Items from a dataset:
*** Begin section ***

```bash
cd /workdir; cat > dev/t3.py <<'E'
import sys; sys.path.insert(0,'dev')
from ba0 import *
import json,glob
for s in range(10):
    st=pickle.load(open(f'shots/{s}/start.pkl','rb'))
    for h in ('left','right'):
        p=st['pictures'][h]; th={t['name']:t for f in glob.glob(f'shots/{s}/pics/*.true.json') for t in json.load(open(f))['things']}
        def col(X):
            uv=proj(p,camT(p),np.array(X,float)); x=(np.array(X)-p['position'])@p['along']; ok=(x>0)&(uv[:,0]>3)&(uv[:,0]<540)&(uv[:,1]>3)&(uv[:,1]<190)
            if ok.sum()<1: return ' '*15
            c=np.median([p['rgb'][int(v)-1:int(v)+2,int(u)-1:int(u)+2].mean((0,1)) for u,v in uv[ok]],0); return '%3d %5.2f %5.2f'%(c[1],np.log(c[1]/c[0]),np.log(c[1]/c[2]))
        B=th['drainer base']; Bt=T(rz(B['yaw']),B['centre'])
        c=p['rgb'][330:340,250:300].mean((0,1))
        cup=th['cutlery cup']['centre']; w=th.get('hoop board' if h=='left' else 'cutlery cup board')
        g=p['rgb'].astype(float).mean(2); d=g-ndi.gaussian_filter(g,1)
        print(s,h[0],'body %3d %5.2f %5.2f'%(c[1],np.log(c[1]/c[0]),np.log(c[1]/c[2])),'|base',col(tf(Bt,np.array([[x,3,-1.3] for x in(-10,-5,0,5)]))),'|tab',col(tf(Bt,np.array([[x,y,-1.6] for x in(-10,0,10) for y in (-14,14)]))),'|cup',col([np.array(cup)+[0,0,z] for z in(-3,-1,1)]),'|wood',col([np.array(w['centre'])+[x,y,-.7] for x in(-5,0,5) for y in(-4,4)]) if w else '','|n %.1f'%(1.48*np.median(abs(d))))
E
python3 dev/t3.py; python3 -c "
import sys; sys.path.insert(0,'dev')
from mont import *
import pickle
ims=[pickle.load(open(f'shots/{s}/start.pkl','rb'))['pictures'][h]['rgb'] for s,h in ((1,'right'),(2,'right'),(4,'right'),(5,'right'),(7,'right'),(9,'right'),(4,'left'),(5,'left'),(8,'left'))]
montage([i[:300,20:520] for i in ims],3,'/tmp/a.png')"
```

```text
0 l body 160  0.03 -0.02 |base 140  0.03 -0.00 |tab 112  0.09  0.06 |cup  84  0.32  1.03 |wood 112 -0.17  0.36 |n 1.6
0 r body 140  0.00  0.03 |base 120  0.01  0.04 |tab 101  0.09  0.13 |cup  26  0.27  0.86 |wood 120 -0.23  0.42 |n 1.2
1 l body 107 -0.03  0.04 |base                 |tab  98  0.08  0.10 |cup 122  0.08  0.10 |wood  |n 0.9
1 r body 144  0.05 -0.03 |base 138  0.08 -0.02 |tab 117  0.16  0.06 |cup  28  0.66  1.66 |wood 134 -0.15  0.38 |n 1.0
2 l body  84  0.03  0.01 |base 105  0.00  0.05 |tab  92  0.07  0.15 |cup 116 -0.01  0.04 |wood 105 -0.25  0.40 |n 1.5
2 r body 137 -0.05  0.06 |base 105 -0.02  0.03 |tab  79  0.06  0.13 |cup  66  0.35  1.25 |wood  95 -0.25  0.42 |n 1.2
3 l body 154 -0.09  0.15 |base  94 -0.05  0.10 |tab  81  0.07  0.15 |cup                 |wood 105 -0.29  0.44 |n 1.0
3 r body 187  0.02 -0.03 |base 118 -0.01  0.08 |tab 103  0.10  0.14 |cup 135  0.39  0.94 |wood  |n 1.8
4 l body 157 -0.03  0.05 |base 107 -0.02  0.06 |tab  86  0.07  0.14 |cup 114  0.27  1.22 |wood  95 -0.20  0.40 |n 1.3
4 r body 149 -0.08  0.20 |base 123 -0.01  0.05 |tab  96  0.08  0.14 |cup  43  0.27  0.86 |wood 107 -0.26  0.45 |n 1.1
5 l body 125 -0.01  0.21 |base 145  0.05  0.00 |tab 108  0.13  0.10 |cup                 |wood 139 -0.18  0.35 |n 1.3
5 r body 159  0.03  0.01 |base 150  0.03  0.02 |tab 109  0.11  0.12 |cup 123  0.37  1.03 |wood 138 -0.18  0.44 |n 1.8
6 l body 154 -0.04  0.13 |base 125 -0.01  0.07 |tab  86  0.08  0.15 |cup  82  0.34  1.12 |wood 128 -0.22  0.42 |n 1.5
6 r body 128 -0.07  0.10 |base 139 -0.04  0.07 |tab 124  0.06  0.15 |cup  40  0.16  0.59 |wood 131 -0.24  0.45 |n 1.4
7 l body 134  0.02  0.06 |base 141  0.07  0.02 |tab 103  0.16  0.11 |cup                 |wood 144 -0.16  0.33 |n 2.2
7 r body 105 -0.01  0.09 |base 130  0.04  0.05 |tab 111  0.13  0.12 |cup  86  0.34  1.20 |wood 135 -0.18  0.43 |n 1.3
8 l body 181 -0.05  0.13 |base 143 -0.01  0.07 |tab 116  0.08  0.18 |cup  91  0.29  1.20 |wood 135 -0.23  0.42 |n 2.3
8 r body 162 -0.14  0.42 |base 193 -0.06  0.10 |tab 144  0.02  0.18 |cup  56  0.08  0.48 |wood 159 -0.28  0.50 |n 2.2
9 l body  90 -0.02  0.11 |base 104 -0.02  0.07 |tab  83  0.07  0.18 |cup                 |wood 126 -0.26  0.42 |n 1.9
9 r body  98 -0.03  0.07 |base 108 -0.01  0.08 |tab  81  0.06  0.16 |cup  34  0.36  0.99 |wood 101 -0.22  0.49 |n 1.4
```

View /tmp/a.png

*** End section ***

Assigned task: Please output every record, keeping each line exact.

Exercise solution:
```bash
cd /workdir; cat > dev/t3.py <<'E'
import sys; sys.path.insert(0,'dev')
from ba0 import *
import json,glob
for s in range(10):
    st=pickle.load(open(f'shots/{s}/start.pkl','rb'))
    for h in ('left','right'):
        p=st['pictures'][h]; th={t['name']:t for f in glob.glob(f'shots/{s}/pics/*.true.json') for t in json.load(open(f))['things']}
        def col(X):
            uv=proj(p,camT(p),np.array(X,float)); x=(np.array(X)-p['position'])@p['along']; ok=(x>0)&(uv[:,0]>3)&(uv[:,0]<540)&(uv[:,1]>3)&(uv[:,1]<190)
            if ok.sum()<1: return ' '*15
            c=np.median([p['rgb'][int(v)-1:int(v)+2,int(u)-1:int(u)+2].mean((0,1)) for u,v in uv[ok]],0); return '%3d %5.2f %5.2f'%(c[1],np.log(c[1]/c[0]),np.log(c[1]/c[2]))
        B=th['drainer base']; Bt=T(rz(B['yaw']),B['centre'])
        c=p['rgb'][330:340,250:300].mean((0,1))
        cup=th['cutlery cup']['centre']; w=th.get('hoop board' if h=='left' else 'cutlery cup board')
        g=p['rgb'].astype(float).mean(2); d=g-ndi.gaussian_filter(g,1)
        print(s,h[0],'body %3d %5.2f %5.2f'%(c[1],np.log(c[1]/c[0]),np.log(c[1]/c[2])),'|base',col(tf(Bt,np.array([[x,3,-1.3] for x in(-10,-5,0,5)]))),'|tab',col(tf(Bt,np.array([[x,y,-1.6] for x in(-10,0,10) for y in (-14,14)]))),'|cup',col([np.array(cup)+[0,0,z] for z in(-3,-1,1)]),'|wood',col([np.array(w['centre'])+[x,y,-.7] for x in(-5,0,5) for y in(-4,4)]) if w else '','|n %.1f'%(1.48*np.median(abs(d))))
E
python3 dev/t3.py; python3 -c "
import sys; sys.path.insert(0,'dev')
from mont import *
import pickle
ims=[pickle.load(open(f'shots/{s}/start.pkl','rb'))['pictures'][h]['rgb'] for s,h in ((1,'right'),(2,'right'),(4,'right'),(5,'right'),(7,'right'),(9,'right'),(4,'left'),(5,'left'),(8,'left'))]
montage([i[:300,20:520] for i in ims],3,'/tmp/a.png')"
```

```text
0 l body 160  0.03 -0.02 |base 140  0.03 -0.00 |tab 112  0.09  0.06 |cup  84  0.32  1.03 |wood 112 -0.17  0.36 |n 1.6
0 r body 140  0.00  0.03 |base 120  0.01  0.04 |tab 101  0.09  0.13 |cup  26  0.27  0.86 |wood 120 -0.23  0.42 |n 1.2
1 l body 107 -0.03  0.04 |base                 |tab  98  0.08  0.10 |cup 122  0.08  0.10 |wood  |n 0.9
1 r body 144  0.05 -0.03 |base 138  0.08 -0.02 |tab 117  0.16  0.06 |cup  28  0.66  1.66 |wood 134 -0.15  0.38 |n 1.0
2 l body  84  0.03  0.01 |base 105  0.00  0.05 |tab  92  0.07  0.15 |cup 116 -0.01  0.04 |wood 105 -0.25  0.40 |n 1.5
2 r body 137 -0.05  0.06 |base 105 -0.02  0.03 |tab  79  0.06  0.13 |cup  66  0.35  1.25 |wood  95 -0.25  0.42 |n 1.2
3 l body 154 -0.09  0.15 |base  94 -0.05  0.10 |tab  81  0.07  0.15 |cup                 |wood 105 -0.29  0.44 |n 1.0
3 r body 187  0.02 -0.03 |base 118 -0.01  0.08 |tab 103  0.10  0.14 |cup 135  0.39  0.94 |wood  |n 1.8
4 l body 157 -0.03  0.05 |base 107 -0.02  0.06 |tab  86  0.07  0.14 |cup 114  0.27  1.22 |wood  95 -0.20  0.40 |n 1.3
4 r body 149 -0.08  0.20 |base 123 -0.01  0.05 |tab  96  0.08  0.14 |cup  43  0.27  0.86 |wood 107 -0.26  0.45 |n 1.1
5 l body 125 -0.01  0.21 |base 145  0.05  0.00 |tab 108  0.13  0.10 |cup                 |wood 139 -0.18  0.35 |n 1.3
5 r body 159  0.03  0.01 |base 150  0.03  0.02 |tab 109  0.11  0.12 |cup 123  0.37  1.03 |wood 138 -0.18  0.44 |n 1.8
6 l body 154 -0.04  0.13 |base 125 -0.01  0.07 |tab  86  0.08  0.15 |cup  82  0.34  1.12 |wood 128 -0.22  0.42 |n 1.5
6 r body 128 -0.07  0.10 |base 139 -0.04  0.07 |tab 124  0.06  0.15 |cup  40  0.16  0.59 |wood 131 -0.24  0.45 |n 1.4
7 l body 134  0.02  0.06 |base 141  0.07  0.02 |tab 103  0.16  0.11 |cup                 |wood 144 -0.16  0.33 |n 2.2
7 r body 105 -0.01  0.09 |base 130  0.04  0.05 |tab 111  0.13  0.12 |cup  86  0.34  1.20 |wood 135 -0.18  0.43 |n 1.3
8 l body 181 -0.05  0.13 |base 143 -0.01  0.07 |tab 116  0.08  0.18 |cup  91  0.29  1.20 |wood 135 -0.23  0.42 |n 2.3
8 r body 162 -0.14  0.42 |base 193 -0.06  0.10 |tab 144  0.02  0.18 |cup  56  0.08  0.48 |wood 159 -0.28  0.50 |n 2.2
9 l body  90 -0.02  0.11 |base 104 -0.02  0.07 |tab  83  0.07  0.18 |cup                 |wood 126 -0.26  0.42 |n 1.9
9 r body  98 -0.03  0.07 |base 108 -0.01  0.08 |tab  81  0.06  0.16 |cup  34  0.36  0.99 |wood 101 -0.22  0.49 |n 1.4
```

View /tmp/a.png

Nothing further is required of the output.